Analysts at research and brokerage firm Bernstein aren’t worried about the slowing spot bitcoin exchange-traded fund flows, expecting the trend to be a “short-term pause” before bitcoin resumes its bull run toward their $150,000 target by the end of 2025.
“Bitcoin ETF flows have slowed down, with the ‘halving’ catalyst and successful ETF launch, pulling forward BTC
-1.74%
returns YTD (up 46%),” Gautam Chhugani and Mahika Sapra wrote in a note to clients on Monday. “We don’t expect the Bitcoin ETF slowdown to be a worrying trend, but believe it is a short-term pause before ETFs become more integrated with private bank platforms, wealth advisors and even more brokerage platforms.”
Inflows for the spot bitcoin ETFs have slowed considerably since peaking at a net daily inflow of $1.05 billion on March 12, as bitcoin approached its latest all-time high of $73,836, according to The Block’s data dashboard.
The analysts said it would take time for bitcoin to become an acceptable portfolio allocation recommendation and for platforms to establish compliance frameworks to sell the ETF products.

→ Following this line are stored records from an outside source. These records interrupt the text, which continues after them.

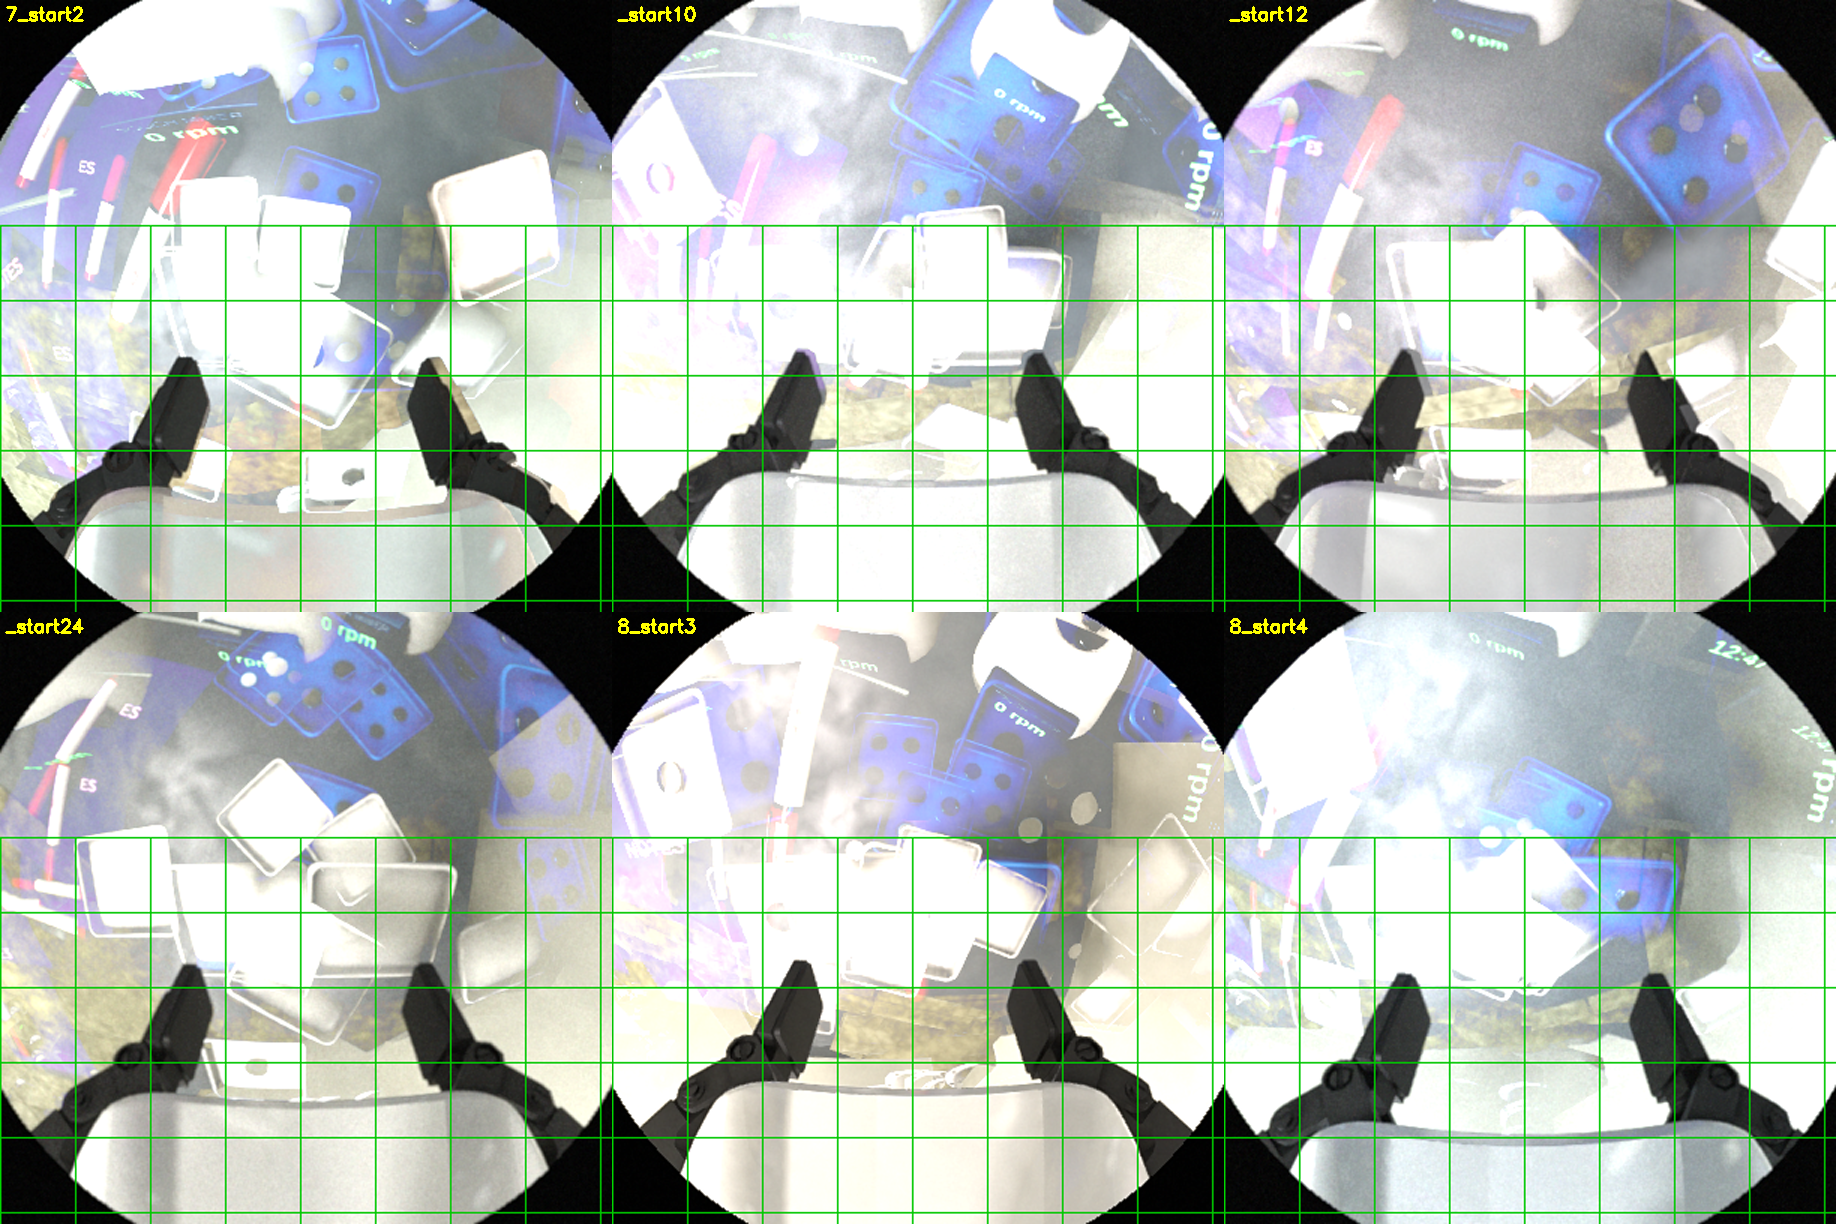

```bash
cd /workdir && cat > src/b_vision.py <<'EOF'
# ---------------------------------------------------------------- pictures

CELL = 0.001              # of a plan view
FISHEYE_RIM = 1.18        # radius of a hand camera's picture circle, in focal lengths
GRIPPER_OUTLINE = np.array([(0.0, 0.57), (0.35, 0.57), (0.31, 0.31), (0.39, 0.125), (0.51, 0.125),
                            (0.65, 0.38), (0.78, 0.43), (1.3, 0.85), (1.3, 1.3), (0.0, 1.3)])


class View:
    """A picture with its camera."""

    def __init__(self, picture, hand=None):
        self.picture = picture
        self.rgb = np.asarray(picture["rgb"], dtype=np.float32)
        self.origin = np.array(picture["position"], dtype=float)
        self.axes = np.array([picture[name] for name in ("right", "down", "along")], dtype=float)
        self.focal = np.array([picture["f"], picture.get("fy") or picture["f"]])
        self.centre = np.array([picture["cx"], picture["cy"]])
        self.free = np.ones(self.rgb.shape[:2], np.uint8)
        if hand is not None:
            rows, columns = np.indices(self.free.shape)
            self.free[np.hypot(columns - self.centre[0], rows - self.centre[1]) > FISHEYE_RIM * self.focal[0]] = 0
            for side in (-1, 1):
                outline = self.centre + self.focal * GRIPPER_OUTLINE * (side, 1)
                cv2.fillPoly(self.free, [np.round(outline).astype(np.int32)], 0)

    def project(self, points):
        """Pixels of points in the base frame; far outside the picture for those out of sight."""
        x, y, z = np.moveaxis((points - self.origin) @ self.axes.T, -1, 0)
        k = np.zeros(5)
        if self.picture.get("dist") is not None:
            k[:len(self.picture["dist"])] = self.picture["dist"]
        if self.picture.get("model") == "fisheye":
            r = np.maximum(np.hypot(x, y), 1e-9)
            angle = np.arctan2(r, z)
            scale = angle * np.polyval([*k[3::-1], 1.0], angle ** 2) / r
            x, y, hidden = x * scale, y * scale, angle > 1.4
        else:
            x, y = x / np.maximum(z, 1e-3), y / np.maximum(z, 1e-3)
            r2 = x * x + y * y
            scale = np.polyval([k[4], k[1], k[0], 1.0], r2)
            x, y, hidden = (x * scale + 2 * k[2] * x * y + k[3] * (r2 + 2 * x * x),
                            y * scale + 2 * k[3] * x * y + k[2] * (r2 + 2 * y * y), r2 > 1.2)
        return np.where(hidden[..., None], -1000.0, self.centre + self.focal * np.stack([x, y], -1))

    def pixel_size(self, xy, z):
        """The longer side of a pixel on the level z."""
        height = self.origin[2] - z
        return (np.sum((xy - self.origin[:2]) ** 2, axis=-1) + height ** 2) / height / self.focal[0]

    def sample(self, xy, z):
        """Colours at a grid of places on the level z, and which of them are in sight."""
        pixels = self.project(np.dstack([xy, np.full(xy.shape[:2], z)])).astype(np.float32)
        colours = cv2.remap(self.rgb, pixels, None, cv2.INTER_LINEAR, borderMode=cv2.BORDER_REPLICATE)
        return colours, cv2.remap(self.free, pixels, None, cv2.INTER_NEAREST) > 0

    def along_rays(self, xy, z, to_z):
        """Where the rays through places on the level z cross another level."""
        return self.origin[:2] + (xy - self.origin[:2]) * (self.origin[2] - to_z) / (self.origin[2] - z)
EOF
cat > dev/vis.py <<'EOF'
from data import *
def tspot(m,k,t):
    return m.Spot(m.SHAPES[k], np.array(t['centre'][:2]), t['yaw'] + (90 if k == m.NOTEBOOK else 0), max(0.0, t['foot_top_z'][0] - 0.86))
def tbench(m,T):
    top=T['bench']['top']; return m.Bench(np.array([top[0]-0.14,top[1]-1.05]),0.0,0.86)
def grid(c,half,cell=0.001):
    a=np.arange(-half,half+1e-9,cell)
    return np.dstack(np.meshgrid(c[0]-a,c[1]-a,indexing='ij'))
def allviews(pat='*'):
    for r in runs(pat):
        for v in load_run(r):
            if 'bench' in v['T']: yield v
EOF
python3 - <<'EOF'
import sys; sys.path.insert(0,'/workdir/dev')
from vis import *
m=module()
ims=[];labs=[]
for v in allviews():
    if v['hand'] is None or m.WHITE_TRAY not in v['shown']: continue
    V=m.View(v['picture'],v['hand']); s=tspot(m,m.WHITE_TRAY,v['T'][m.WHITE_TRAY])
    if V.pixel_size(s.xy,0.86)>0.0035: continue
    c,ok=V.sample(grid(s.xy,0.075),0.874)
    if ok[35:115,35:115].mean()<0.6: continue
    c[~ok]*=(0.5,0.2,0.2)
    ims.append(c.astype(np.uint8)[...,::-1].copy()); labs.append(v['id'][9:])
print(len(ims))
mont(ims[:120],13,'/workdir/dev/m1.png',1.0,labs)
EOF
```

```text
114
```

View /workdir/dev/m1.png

However, they reiterated their $150,000 cycle target for bitcoin by the end of 2025, citing the $12 billion of spot bitcoin ETF net inflows so far and the healthy position of leading Bitcoin miners post-halving amid market consolidation and transaction fees normalizing at around 10% of miner revenues.
Bitcoin has been trading in the $62,000 to $72,000 range since late February, with no clear momentum on either side of that so far, the analysts added. Bitcoin is currently trading at $62,557, according to The Block’s price page.
Spot Ethereum ETF denials could be bullish for ether
The analysts said that while the U.S. Securities and Exchange Commission may deny spot Ethereum ETFs by the May 23 due date on the grounds of unreliable correlation between spot and futures market, that would “likely be disproved” in court, similar to the Grayscale Bitcoin ETF case.
Alternatively, the SEC could deny on the basis of ether being a security, the analysts added, though that would create an “awkard” situation with the Commodity Futures Trading Commission, which considers it a commodity, and given the CME already trading ether futures without any securities implications.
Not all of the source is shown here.